I always try and satisfy my partner when having sex but I just don’t like it when he licks my privates. I thinks it’s dirty and not normal. Many men seem to think they have got the right to go down there between my legs and I don’t agree. It has caused many rows. I can’t understand it.  I thought licking a woman out was for her enjoyment so if I don’t enjoy it why are some men so insistent? Do men get a sexual kick out of it as well? I’d much rather go straight into proper fucking.
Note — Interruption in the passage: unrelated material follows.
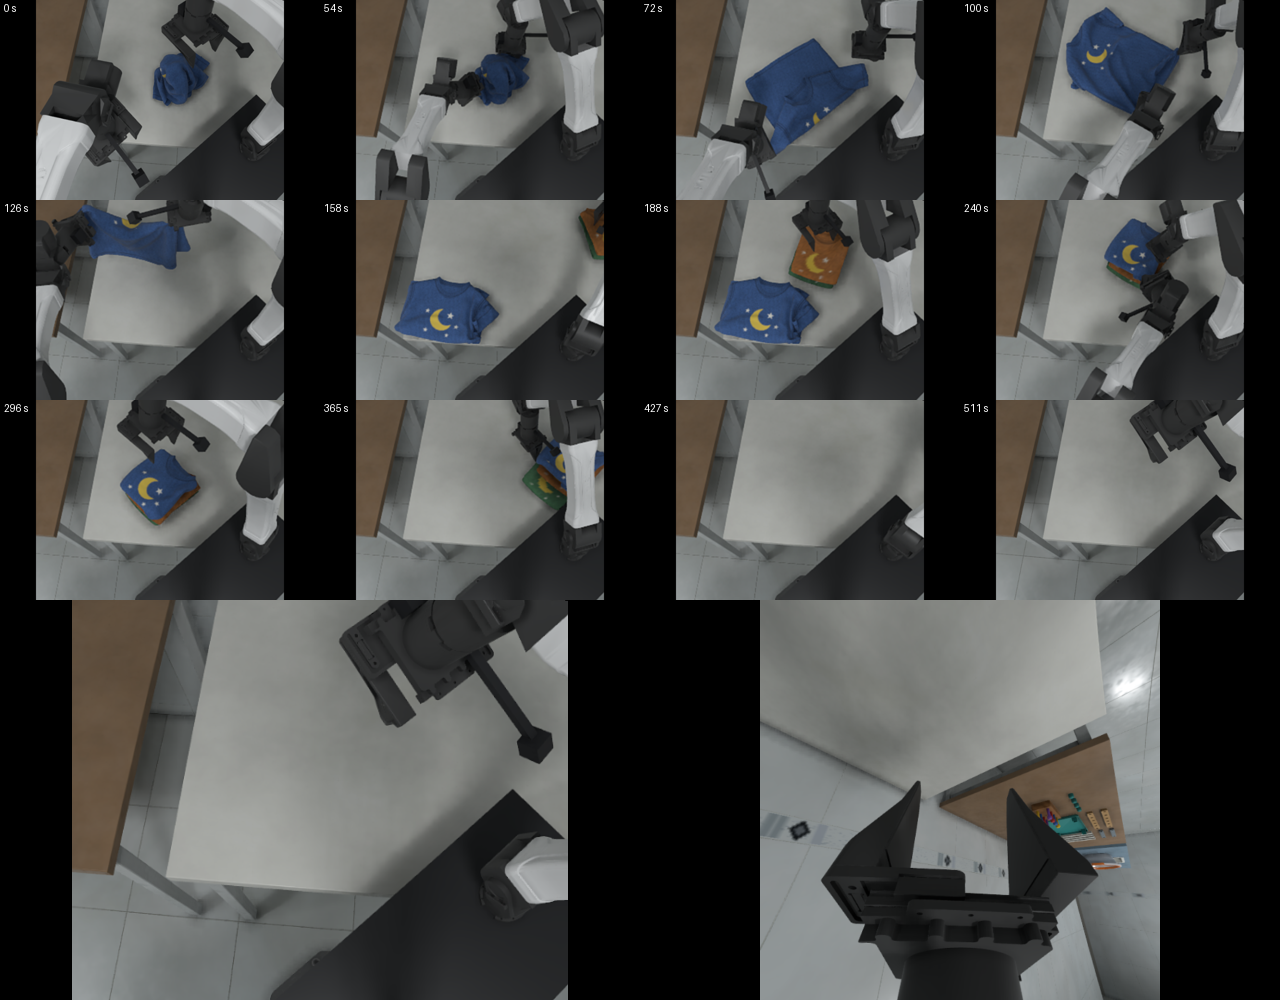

Am I abnormal? Do most women like it?  What should I do?

 

Dear AH,

Cunnilingus (licking the vulva) is certainly not ‘dirty’ and it’s certainly not abnormal. Even back in Kinsey’s day (the 1940s/50s) over half of married couples sometimes did it and most women would probably like more of it, not less. Adding something like whipped cream to the area is quite popular (see photo). Of course, it’s your body and you don’t have to be licked if you don’t want to be. Certainly there are plenty of men who feel, like you, that they’d rather get straight down to ‘proper fucking’. If you don’t already, I’d suggest you explore the possible sensations on your own, using your lubricated fingers on your vulva, and especially on your clitoris. If you can overcome your inhibitions I’m pretty certain you’ll enjoy everything about it.